Wednesday, December 24, 2008

Santa didn't listen

I guess I didn’t get my letter off to Santa in time. Just a day after I included “more college wrestling programs” on my wish list came the news that Norwich University in Northfield, VT will drop its wrestling program at the end of the academic year.

Here is a copy of the press release from Mike Moyer at the National Wrestling Coaches Association.

Without question these are difficult economic times. Companies, government agencies, colleges and universities – and you and I – are all looking for ways to cut expenses. Institutions of higher learning throughout the land are watching their endowment funds shrink with every point the Dow Jones Average falls. In the minds of many college administrators, athletics should be the first budget cut – with “Olympic sports” the first to go. As in the case of Norwich University – wrestling will top many “cut lists”. It seems an easy choice, “computer science or wrestling?” It seems easy – but is it?

Wrestling has been a part of education since Socrates. Plato wrestled. As Mike points out in his press release, thirteen presidents and seventeen astronauts wrestled. Nobel laureate, Dr. Norman Borlaug, has credited his high school wrestling coach in Cresco, IA with teaching him the discipline he needed to carry out his research. It is not a stretch to say that millions of people around the world have been saved from starvation, in part, because of the lessons taught Dr. Borlaug by wrestling. Isn’t education supposed to be about teaching the “whole student”?
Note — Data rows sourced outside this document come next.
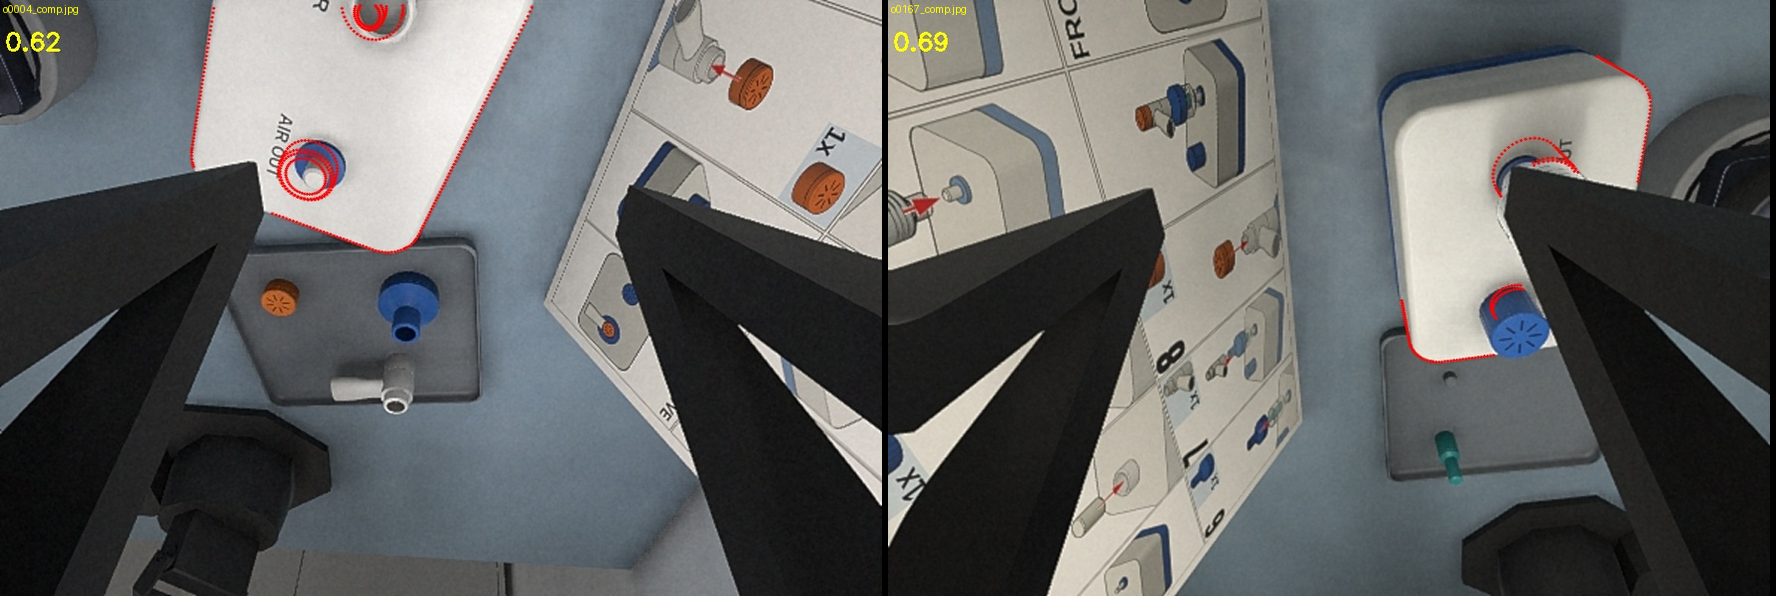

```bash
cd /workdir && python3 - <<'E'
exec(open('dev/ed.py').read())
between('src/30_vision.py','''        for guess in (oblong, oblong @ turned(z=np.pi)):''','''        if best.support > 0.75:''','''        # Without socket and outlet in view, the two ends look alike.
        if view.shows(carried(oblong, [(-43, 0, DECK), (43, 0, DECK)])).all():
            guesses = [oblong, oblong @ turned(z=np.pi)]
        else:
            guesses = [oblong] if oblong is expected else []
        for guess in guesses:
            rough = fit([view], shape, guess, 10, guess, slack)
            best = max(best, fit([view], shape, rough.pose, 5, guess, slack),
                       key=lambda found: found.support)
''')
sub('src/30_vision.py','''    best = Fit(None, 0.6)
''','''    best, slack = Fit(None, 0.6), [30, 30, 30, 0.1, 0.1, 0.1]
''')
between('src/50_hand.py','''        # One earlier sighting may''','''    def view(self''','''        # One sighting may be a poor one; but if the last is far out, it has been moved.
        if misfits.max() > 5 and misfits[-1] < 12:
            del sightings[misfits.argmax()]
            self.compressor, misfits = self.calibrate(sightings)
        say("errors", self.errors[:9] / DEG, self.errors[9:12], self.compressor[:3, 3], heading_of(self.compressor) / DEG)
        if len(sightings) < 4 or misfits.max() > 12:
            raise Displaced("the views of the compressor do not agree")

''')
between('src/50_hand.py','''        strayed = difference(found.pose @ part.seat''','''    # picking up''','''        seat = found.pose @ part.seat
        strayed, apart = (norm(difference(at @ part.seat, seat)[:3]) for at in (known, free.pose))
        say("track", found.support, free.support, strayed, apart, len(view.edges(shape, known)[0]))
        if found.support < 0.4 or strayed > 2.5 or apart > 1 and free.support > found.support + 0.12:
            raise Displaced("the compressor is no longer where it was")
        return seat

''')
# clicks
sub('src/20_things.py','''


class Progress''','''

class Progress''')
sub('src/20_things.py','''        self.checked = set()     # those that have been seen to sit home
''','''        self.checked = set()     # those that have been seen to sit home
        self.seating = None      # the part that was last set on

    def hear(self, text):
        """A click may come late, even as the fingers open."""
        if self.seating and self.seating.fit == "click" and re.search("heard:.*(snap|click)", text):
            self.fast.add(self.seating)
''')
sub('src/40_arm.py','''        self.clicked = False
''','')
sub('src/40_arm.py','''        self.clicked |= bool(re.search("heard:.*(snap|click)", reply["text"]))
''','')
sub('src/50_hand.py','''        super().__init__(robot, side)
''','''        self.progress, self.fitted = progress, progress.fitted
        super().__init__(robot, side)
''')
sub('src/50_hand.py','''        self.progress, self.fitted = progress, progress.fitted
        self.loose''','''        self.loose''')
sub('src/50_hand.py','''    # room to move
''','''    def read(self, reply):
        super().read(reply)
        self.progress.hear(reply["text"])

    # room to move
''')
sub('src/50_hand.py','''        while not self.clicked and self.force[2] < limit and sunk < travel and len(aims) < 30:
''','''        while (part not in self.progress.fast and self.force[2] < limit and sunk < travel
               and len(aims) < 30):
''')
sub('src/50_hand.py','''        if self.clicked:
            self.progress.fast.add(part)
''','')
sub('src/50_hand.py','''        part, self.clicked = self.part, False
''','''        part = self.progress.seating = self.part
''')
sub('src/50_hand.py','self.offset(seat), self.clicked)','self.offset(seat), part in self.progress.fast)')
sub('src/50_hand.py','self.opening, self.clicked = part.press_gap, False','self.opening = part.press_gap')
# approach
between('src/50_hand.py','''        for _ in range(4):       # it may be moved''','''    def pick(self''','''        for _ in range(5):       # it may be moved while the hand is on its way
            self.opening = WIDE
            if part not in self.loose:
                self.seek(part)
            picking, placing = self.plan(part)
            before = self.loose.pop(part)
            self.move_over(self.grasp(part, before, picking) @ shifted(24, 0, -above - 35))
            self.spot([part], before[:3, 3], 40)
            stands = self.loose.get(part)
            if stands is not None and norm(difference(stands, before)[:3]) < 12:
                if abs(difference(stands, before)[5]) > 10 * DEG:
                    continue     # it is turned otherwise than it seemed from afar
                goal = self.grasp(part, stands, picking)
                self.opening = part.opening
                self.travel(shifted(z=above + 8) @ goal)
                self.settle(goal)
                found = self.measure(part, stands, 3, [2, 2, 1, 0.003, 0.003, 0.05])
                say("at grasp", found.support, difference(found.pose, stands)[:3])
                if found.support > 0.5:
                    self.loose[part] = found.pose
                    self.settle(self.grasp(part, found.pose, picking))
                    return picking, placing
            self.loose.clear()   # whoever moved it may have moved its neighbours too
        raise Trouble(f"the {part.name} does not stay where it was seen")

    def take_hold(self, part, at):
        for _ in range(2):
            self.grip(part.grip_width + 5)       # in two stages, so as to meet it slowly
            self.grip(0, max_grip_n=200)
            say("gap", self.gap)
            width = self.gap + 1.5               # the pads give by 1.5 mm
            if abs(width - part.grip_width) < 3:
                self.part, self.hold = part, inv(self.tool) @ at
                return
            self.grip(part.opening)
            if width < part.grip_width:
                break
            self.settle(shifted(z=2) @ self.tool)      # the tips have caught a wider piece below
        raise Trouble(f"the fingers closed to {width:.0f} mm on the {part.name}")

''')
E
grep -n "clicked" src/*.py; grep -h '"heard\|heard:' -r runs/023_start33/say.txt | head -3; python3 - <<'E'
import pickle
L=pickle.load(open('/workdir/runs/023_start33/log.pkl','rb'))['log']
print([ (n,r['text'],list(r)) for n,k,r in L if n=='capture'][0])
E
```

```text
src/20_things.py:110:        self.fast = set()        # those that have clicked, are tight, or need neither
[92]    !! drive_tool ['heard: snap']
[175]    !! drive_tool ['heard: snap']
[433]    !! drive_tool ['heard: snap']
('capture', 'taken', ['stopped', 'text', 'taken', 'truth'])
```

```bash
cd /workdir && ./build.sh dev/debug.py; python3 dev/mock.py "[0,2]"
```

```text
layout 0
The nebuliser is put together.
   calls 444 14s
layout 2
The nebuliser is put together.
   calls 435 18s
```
Norwich University was founded in 1819 by Alden Partridge and is the country’s oldest private military school. It says on the Norwich website, “Norwich has a mission, a job to do, and it takes it very seriously. We are here to serve this great nation and educate students who will become leaders in business, government, and the military in order to advance the causes of the Republic, ensure its continued freedom, and develop the economic, political, and social infrastructure of this new century.”

We are at war and facing an economic crisis. Don’t we need young leaders who have learned how to “get off their backs” and triumph?

I urge you to join Mike in his letter writing campaign. Please express your concerns to

Dr. Richard M Schneider
President
Norwich University
158 Harmon Drive
Northfield, VT 05663

and

Gen. Gordon R. Sullivan, Chairman
Norwich University Board of Trustees
c/o David Whaley, Secretary
158 Harmon Drive
Northfield, VT 05663

I also reiterate Mike’s request that you be respectful when you write. We’re in for a long battle, but we’re up to the challenge.